The aim of this study was to investigate the effect of the composition of diffusion-controlled release devices (type and amount of plasticizer, type of polymer) on the drug diffusivity and the resulting release kinetics in a quantitative way. Diltiazem hydrochloride and theophylline were investigated in ethyl cellulose (EC) and Eudragit((R)) RS 100, plasticized with various amounts of acetyltributyl citrate (ATBC), acetyltriethyl citrate (ATEC), dibutyl phthalate (DBP), dibutyl sebacate (DBS), diethyl phthalate (DEP), and tributyl citrate (TBC).
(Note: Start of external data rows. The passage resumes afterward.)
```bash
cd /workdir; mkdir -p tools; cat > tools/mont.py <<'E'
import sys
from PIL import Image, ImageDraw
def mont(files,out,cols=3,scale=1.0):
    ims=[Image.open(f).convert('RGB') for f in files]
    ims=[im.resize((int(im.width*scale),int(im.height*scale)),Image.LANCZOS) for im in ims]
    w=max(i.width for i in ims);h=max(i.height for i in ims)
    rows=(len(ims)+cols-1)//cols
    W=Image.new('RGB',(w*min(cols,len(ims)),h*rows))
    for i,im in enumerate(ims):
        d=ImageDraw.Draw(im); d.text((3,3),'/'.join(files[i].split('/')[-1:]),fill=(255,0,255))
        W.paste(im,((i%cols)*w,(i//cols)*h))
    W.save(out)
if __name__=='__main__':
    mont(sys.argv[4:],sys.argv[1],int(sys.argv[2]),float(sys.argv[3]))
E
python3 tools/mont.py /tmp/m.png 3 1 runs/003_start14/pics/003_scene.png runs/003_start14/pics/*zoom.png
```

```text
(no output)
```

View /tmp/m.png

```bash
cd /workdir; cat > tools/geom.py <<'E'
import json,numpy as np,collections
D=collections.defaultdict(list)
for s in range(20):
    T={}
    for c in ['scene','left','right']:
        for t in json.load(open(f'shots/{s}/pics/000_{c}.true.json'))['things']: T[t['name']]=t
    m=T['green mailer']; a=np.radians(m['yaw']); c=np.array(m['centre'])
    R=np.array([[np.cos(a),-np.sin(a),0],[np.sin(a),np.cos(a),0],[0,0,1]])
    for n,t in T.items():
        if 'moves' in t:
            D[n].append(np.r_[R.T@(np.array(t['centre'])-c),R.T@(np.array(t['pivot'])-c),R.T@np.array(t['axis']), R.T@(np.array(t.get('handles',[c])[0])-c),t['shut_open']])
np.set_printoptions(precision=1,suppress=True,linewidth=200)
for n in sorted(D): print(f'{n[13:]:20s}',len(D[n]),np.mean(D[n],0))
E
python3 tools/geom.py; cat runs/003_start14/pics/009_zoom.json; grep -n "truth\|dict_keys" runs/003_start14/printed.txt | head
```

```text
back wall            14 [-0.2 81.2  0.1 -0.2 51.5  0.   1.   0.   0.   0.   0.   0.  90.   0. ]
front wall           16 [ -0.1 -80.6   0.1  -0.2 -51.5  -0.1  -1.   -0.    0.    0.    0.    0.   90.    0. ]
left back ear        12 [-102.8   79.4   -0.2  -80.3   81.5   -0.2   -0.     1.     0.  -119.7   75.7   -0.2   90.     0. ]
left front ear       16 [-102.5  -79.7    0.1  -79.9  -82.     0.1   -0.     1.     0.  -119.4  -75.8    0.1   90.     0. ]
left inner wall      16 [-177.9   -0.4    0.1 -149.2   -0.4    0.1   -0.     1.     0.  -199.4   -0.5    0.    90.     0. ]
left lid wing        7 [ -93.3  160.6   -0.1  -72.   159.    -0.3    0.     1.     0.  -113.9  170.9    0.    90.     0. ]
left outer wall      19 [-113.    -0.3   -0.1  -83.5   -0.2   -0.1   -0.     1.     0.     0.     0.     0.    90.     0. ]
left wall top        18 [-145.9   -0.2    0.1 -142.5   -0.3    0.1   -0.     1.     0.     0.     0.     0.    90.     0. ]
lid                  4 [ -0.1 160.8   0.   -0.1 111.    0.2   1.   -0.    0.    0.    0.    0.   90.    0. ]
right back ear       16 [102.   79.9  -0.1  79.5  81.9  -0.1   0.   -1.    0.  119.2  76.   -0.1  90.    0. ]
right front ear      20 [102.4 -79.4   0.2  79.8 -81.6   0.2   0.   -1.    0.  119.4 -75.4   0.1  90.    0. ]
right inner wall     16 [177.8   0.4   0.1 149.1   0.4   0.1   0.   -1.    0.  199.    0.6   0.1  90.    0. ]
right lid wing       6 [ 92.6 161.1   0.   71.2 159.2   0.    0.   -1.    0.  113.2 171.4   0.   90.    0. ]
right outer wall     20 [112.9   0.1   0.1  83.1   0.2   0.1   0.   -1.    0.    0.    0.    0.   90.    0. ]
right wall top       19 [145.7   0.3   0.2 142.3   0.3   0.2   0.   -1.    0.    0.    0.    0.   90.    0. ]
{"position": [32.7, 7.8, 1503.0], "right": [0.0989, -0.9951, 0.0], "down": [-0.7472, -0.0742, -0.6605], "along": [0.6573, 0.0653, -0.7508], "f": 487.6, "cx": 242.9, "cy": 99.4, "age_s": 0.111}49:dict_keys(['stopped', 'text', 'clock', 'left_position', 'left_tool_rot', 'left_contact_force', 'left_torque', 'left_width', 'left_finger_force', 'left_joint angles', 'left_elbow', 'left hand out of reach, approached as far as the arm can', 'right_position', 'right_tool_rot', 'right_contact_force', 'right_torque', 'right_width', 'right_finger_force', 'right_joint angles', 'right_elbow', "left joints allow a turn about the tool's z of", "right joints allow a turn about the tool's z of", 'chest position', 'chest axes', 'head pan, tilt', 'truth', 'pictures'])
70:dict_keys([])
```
Thin drug-containing films (monolithic solutions) were used to determine the diffusion coefficients experimentally. The effect of the type and amount of plasticizer on the drug diffusivity was found to be significant, whereas the chain length of the polymer only played a minor rule in the investigated systems. Interestingly, a quantitative relationship between the diffusion coefficient of the drug and the plasticizer level could be established. Based on these results, the release kinetics of diffusion-controlled drug delivery systems could be predicted. In this study, the release patterns from microparticles were calculated and the significant effect of the composition of the device on the resulting release rate was simulated. The latter could be effectively modified by varying the type and amount of plasticizer. Independent experiments verified the theoretical predictions. The practical benefit of the presented method is to calculate the required composition of diffusion-controlled drug delivery systems (monolithic solutions) to achieve desired release profiles.